Avendo lei amato con intensità alti e bassi della vita, capisci perché i suoi racconti contengano un tale surplus di verità e bellezza. Figlia di un ingegnere minerario e di una madre alcolista, si sposta dall’Alaska all’Idaho, al Montana, scende in Texas, Arizona poi trascorre un’adolescenza agiata a Santiago del Cile, studia all’Università del New Mexico dove, diciannovenne, sposa lo scultore Paul Suttman. Lo adora. «Tenevo la parte bollente della tazza e gli porgevo il manico». Lui la costringeva a dormire a faccia in giù per correggere il suo “principale difetto”, il naso all’insù. Due figli in due anni; il marito se ne va e lei incontra il secondo, il pianista jazz Race Newton. Si trasferiscono a New York, Greenwich Village. Povertà assoluta. Lei scrive con i guanti, accanto al forno; allestisce una “stanza” per i figli inchiodando tra loro alcuni quadri vicino al forno per trattenere il calore. Un amante conosciuto in New Mexico, il sassofonista eroinomane Buddy Berlin si presenta con quattro biglietti per Acapulco. Partono, lei divorzia da Race, si risposa e vivrà inseguendo il sassofonista senza lavoro e braccato dagli spacciatori.

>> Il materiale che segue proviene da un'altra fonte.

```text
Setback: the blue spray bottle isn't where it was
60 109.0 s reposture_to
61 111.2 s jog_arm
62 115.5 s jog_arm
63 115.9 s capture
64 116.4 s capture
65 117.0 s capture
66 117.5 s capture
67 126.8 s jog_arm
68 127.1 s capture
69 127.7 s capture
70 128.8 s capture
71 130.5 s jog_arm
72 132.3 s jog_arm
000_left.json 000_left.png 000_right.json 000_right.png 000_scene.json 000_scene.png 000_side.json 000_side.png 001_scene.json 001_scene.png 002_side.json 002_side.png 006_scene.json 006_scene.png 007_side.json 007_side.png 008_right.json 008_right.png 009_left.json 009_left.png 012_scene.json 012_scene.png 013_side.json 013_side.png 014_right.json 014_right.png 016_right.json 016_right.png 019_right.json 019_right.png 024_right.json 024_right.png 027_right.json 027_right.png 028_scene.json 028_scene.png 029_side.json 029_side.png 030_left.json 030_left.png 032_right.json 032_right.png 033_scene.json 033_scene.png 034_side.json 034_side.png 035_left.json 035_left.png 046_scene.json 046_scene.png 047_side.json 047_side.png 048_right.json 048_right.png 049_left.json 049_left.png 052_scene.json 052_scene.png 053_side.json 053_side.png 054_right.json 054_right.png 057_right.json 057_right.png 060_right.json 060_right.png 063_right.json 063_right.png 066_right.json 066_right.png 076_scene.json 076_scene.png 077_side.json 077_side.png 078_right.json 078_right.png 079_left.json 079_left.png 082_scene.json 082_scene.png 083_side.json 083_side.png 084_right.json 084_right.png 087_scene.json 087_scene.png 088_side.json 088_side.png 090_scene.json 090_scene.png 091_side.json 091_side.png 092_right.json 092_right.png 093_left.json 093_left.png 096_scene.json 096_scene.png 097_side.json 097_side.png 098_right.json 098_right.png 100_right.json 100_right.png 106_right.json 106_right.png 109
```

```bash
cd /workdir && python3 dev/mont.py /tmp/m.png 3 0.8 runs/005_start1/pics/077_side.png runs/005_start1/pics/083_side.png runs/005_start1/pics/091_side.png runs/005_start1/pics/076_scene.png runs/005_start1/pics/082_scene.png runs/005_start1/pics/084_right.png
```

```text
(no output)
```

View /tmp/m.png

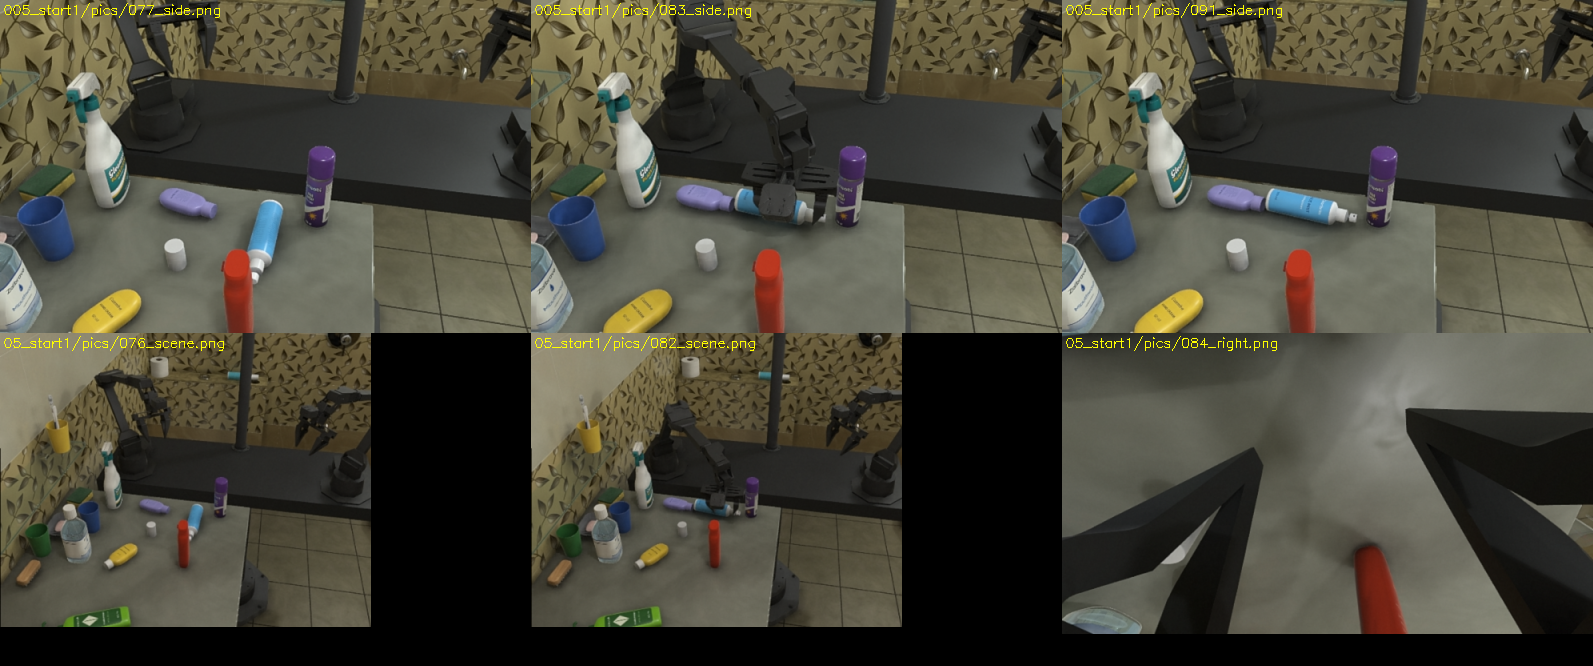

Avrà il terzo figlio da sola, mentre Buddy si sta bucando. Restano in Messico, dentro capanne troppo sporche per sedersi, cercando frutti di mare nelle lagune. Tutto si complica. I bambini si ammalano di dengue. Nasce il quarto, Lucia si separa da Buddy: inizia così la seconda parte della vita. Andrà in California, alleverà da sola i quattro figli, diventerà infermiera, donna delle pulizie, centralinista, in lotta con le frasi e il bourbon, dentro e fuori dagli Alcolisti Anonimi: trasferendo illusioni, guai (era nata con una grave scoliosi, negli ultimi anni viveva con l’ausilio della bombola d’ossigeno) e assenza di rimpianti nei suoi racconti. Morì circondata dai figli, lasciando pagine in una lingua jazzata, seria e frivola. Descrive una casa d’infanzia: «Scricchiolii. Echi del vento tra gli alberi, schizzi di pioggia sui vetri. Singhiozzi in bagno». La paura: «Il pensiero di invecchiare non mi crea problemi. Ci sono cose che mi provocano una fitta di dolore, come guardare chi va sui pattini e le lavanderie a gettoni». Diario e lettere aggiungono onestà: «Cos’ho combinato, cazzeggiando a destra e a manca per tutta la vita».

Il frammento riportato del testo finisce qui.